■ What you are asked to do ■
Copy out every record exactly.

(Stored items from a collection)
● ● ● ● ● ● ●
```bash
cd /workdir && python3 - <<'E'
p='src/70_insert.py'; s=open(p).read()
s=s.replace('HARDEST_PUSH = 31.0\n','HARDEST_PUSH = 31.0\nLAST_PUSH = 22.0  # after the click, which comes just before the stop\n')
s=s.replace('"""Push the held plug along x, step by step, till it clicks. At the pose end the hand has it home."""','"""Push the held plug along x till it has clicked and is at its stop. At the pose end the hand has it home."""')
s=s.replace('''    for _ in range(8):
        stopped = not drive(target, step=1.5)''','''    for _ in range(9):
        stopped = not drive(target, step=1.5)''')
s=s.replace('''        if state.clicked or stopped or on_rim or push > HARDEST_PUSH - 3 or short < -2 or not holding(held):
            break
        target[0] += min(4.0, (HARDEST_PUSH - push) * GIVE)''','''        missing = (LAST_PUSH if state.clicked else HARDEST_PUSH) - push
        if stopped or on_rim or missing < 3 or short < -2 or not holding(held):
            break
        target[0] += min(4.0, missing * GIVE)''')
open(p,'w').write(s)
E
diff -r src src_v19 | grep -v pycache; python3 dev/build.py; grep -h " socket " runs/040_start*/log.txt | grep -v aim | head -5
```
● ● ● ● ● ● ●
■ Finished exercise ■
```bash
cd /workdir && python3 - <<'E'
p='src/70_insert.py'; s=open(p).read()
s=s.replace('HARDEST_PUSH = 31.0\n','HARDEST_PUSH = 31.0\nLAST_PUSH = 22.0  # after the click, which comes just before the stop\n')
s=s.replace('"""Push the held plug along x, step by step, till it clicks. At the pose end the hand has it home."""','"""Push the held plug along x till it has clicked and is at its stop. At the pose end the hand has it home."""')
s=s.replace('''    for _ in range(8):
        stopped = not drive(target, step=1.5)''','''    for _ in range(9):
        stopped = not drive(target, step=1.5)''')
s=s.replace('''        if state.clicked or stopped or on_rim or push > HARDEST_PUSH - 3 or short < -2 or not holding(held):
            break
        target[0] += min(4.0, (HARDEST_PUSH - push) * GIVE)''','''        missing = (LAST_PUSH if state.clicked else HARDEST_PUSH) - push
        if stopped or on_rim or missing < 3 or short < -2 or not holding(held):
            break
        target[0] += min(4.0, missing * GIVE)''')
open(p,'w').write(s)
E
diff -r src src_v19 | grep -v pycache; python3 dev/build.py; grep -h " socket " runs/040_start*/log.txt | grep -v aim | head -5
```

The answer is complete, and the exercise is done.